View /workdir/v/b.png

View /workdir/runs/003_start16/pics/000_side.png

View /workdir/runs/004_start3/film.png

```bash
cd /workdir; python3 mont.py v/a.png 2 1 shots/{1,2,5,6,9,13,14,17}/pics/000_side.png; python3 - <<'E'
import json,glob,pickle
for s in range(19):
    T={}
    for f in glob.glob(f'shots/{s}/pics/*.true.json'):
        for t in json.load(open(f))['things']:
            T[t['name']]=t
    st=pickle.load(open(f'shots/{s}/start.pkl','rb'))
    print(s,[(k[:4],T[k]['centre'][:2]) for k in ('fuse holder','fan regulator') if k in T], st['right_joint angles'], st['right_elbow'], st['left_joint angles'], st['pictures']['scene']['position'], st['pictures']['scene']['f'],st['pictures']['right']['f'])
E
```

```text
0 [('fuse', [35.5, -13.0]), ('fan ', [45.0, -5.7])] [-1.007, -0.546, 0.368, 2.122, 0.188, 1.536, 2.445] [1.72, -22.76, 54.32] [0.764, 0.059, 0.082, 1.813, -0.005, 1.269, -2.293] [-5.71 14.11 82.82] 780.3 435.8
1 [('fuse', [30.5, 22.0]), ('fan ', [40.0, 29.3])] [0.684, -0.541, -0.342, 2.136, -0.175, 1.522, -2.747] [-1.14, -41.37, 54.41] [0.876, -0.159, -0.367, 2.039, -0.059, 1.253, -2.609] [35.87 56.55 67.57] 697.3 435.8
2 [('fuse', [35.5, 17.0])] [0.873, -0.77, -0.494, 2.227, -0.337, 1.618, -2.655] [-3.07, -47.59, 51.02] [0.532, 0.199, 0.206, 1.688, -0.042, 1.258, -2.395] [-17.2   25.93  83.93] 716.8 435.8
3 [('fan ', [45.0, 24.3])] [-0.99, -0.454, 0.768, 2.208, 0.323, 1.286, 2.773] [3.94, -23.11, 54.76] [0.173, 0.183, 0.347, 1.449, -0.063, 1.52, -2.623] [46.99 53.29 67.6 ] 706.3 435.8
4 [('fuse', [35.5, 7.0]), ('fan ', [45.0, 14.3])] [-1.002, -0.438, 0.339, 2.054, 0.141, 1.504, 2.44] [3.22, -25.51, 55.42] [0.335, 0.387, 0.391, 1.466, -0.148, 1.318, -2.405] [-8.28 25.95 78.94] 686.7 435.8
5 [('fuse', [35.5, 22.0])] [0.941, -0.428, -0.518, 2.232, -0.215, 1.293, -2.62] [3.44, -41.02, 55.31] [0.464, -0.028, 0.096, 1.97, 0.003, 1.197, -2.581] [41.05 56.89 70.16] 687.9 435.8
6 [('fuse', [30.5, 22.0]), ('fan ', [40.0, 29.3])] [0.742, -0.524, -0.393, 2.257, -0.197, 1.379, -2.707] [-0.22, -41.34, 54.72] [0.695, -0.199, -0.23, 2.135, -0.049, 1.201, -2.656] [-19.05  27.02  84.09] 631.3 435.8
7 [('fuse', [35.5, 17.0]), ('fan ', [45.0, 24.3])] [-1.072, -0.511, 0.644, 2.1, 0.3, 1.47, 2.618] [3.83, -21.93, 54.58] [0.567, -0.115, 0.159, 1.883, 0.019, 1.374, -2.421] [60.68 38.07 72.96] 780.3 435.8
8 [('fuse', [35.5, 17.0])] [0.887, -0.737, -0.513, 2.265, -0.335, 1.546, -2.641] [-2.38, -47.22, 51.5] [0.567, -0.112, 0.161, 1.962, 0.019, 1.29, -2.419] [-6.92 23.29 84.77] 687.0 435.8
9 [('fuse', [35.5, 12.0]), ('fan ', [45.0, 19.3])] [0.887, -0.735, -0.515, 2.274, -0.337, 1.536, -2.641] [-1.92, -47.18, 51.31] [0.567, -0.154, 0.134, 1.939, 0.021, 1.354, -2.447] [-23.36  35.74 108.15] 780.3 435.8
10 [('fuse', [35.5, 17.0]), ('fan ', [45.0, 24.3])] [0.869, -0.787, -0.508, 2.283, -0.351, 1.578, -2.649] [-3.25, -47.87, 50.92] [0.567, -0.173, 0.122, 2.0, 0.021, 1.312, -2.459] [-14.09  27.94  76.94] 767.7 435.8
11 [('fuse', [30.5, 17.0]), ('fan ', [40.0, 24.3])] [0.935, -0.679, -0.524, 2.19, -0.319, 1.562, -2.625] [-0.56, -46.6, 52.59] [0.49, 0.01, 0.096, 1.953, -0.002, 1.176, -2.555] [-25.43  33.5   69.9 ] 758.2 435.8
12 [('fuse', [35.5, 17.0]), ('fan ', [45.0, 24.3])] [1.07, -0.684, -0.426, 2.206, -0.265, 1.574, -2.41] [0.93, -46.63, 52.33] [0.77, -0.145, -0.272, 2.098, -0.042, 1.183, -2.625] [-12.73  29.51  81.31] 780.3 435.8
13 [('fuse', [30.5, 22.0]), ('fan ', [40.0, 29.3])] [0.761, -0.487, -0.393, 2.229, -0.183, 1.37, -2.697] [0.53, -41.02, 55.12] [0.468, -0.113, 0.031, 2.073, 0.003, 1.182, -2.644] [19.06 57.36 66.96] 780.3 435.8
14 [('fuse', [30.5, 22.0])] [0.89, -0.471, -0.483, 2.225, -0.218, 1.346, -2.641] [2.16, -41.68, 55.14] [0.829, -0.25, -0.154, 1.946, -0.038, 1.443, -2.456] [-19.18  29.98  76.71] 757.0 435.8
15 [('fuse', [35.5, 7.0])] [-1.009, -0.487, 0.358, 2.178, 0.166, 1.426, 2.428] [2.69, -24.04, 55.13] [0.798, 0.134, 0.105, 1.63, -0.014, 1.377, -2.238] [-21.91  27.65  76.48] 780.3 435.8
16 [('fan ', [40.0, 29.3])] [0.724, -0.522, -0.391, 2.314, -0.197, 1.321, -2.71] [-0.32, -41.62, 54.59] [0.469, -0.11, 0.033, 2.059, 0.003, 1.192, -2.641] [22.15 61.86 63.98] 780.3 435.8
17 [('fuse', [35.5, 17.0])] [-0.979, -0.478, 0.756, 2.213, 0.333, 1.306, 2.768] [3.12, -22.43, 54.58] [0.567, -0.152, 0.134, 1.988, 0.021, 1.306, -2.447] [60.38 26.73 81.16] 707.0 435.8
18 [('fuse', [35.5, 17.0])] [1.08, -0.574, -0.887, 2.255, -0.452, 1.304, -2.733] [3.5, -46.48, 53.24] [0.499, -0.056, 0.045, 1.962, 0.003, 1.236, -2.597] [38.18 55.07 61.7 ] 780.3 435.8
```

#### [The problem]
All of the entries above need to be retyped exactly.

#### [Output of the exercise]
View /workdir/v/b.png

View /workdir/runs/003_start16/pics/000_side.png

View /workdir/runs/004_start3/film.png

```bash
cd /workdir; python3 mont.py v/a.png 2 1 shots/{1,2,5,6,9,13,14,17}/pics/000_side.png; python3 - <<'E'
import json,glob,pickle
for s in range(19):
    T={}
    for f in glob.glob(f'shots/{s}/pics/*.true.json'):
        for t in json.load(open(f))['things']:
            T[t['name']]=t
    st=pickle.load(open(f'shots/{s}/start.pkl','rb'))
    print(s,[(k[:4],T[k]['centre'][:2]) for k in ('fuse holder','fan regulator') if k in T], st['right_joint angles'], st['right_elbow'], st['left_joint angles'], st['pictures']['scene']['position'], st['pictures']['scene']['f'],st['pictures']['right']['f'])
E
```

```text
0 [('fuse', [35.5, -13.0]), ('fan ', [45.0, -5.7])] [-1.007, -0.546, 0.368, 2.122, 0.188, 1.536, 2.445] [1.72, -22.76, 54.32] [0.764, 0.059, 0.082, 1.813, -0.005, 1.269, -2.293] [-5.71 14.11 82.82] 780.3 435.8
1 [('fuse', [30.5, 22.0]), ('fan ', [40.0, 29.3])] [0.684, -0.541, -0.342, 2.136, -0.175, 1.522, -2.747] [-1.14, -41.37, 54.41] [0.876, -0.159, -0.367, 2.039, -0.059, 1.253, -2.609] [35.87 56.55 67.57] 697.3 435.8
2 [('fuse', [35.5, 17.0])] [0.873, -0.77, -0.494, 2.227, -0.337, 1.618, -2.655] [-3.07, -47.59, 51.02] [0.532, 0.199, 0.206, 1.688, -0.042, 1.258, -2.395] [-17.2   25.93  83.93] 716.8 435.8
3 [('fan ', [45.0, 24.3])] [-0.99, -0.454, 0.768, 2.208, 0.323, 1.286, 2.773] [3.94, -23.11, 54.76] [0.173, 0.183, 0.347, 1.449, -0.063, 1.52, -2.623] [46.99 53.29 67.6 ] 706.3 435.8
4 [('fuse', [35.5, 7.0]), ('fan ', [45.0, 14.3])] [-1.002, -0.438, 0.339, 2.054, 0.141, 1.504, 2.44] [3.22, -25.51, 55.42] [0.335, 0.387, 0.391, 1.466, -0.148, 1.318, -2.405] [-8.28 25.95 78.94] 686.7 435.8
5 [('fuse', [35.5, 22.0])] [0.941, -0.428, -0.518, 2.232, -0.215, 1.293, -2.62] [3.44, -41.02, 55.31] [0.464, -0.028, 0.096, 1.97, 0.003, 1.197, -2.581] [41.05 56.89 70.16] 687.9 435.8
6 [('fuse', [30.5, 22.0]), ('fan ', [40.0, 29.3])] [0.742, -0.524, -0.393, 2.257, -0.197, 1.379, -2.707] [-0.22, -41.34, 54.72] [0.695, -0.199, -0.23, 2.135, -0.049, 1.201, -2.656] [-19.05  27.02  84.09] 631.3 435.8
7 [('fuse', [35.5, 17.0]), ('fan ', [45.0, 24.3])] [-1.072, -0.511, 0.644, 2.1, 0.3, 1.47, 2.618] [3.83, -21.93, 54.58] [0.567, -0.115, 0.159, 1.883, 0.019, 1.374, -2.421] [60.68 38.07 72.96] 780.3 435.8
8 [('fuse', [35.5, 17.0])] [0.887, -0.737, -0.513, 2.265, -0.335, 1.546, -2.641] [-2.38, -47.22, 51.5] [0.567, -0.112, 0.161, 1.962, 0.019, 1.29, -2.419] [-6.92 23.29 84.77] 687.0 435.8
9 [('fuse', [35.5, 12.0]), ('fan ', [45.0, 19.3])] [0.887, -0.735, -0.515, 2.274, -0.337, 1.536, -2.641] [-1.92, -47.18, 51.31] [0.567, -0.154, 0.134, 1.939, 0.021, 1.354, -2.447] [-23.36  35.74 108.15] 780.3 435.8
10 [('fuse', [35.5, 17.0]), ('fan ', [45.0, 24.3])] [0.869, -0.787, -0.508, 2.283, -0.351, 1.578, -2.649] [-3.25, -47.87, 50.92] [0.567, -0.173, 0.122, 2.0, 0.021, 1.312, -2.459] [-14.09  27.94  76.94] 767.7 435.8
11 [('fuse', [30.5, 17.0]), ('fan ', [40.0, 24.3])] [0.935, -0.679, -0.524, 2.19, -0.319, 1.562, -2.625] [-0.56, -46.6, 52.59] [0.49, 0.01, 0.096, 1.953, -0.002, 1.176, -2.555] [-25.43  33.5   69.9 ] 758.2 435.8
12 [('fuse', [35.5, 17.0]), ('fan ', [45.0, 24.3])] [1.07, -0.684, -0.426, 2.206, -0.265, 1.574, -2.41] [0.93, -46.63, 52.33] [0.77, -0.145, -0.272, 2.098, -0.042, 1.183, -2.625] [-12.73  29.51  81.31] 780.3 435.8
13 [('fuse', [30.5, 22.0]), ('fan ', [40.0, 29.3])] [0.761, -0.487, -0.393, 2.229, -0.183, 1.37, -2.697] [0.53, -41.02, 55.12] [0.468, -0.113, 0.031, 2.073, 0.003, 1.182, -2.644] [19.06 57.36 66.96] 780.3 435.8
14 [('fuse', [30.5, 22.0])] [0.89, -0.471, -0.483, 2.225, -0.218, 1.346, -2.641] [2.16, -41.68, 55.14] [0.829, -0.25, -0.154, 1.946, -0.038, 1.443, -2.456] [-19.18  29.98  76.71] 757.0 435.8
15 [('fuse', [35.5, 7.0])] [-1.009, -0.487, 0.358, 2.178, 0.166, 1.426, 2.428] [2.69, -24.04, 55.13] [0.798, 0.134, 0.105, 1.63, -0.014, 1.377, -2.238] [-21.91  27.65  76.48] 780.3 435.8
16 [('fan ', [40.0, 29.3])] [0.724, -0.522, -0.391, 2.314, -0.197, 1.321, -2.71] [-0.32, -41.62, 54.59] [0.469, -0.11, 0.033, 2.059, 0.003, 1.192, -2.641] [22.15 61.86 63.98] 780.3 435.8
17 [('fuse', [35.5, 17.0])] [-0.979, -0.478, 0.756, 2.213, 0.333, 1.306, 2.768] [3.12, -22.43, 54.58] [0.567, -0.152, 0.134, 1.988, 0.021, 1.306, -2.447] [60.38 26.73 81.16] 707.0 435.8
18 [('fuse', [35.5, 17.0])] [1.08, -0.574, -0.887, 2.255, -0.452, 1.304, -2.733] [3.5, -46.48, 53.24] [0.499, -0.056, 0.045, 1.962, 0.003, 1.236, -2.597] [38.18 55.07 61.7 ] 780.3 435.8
```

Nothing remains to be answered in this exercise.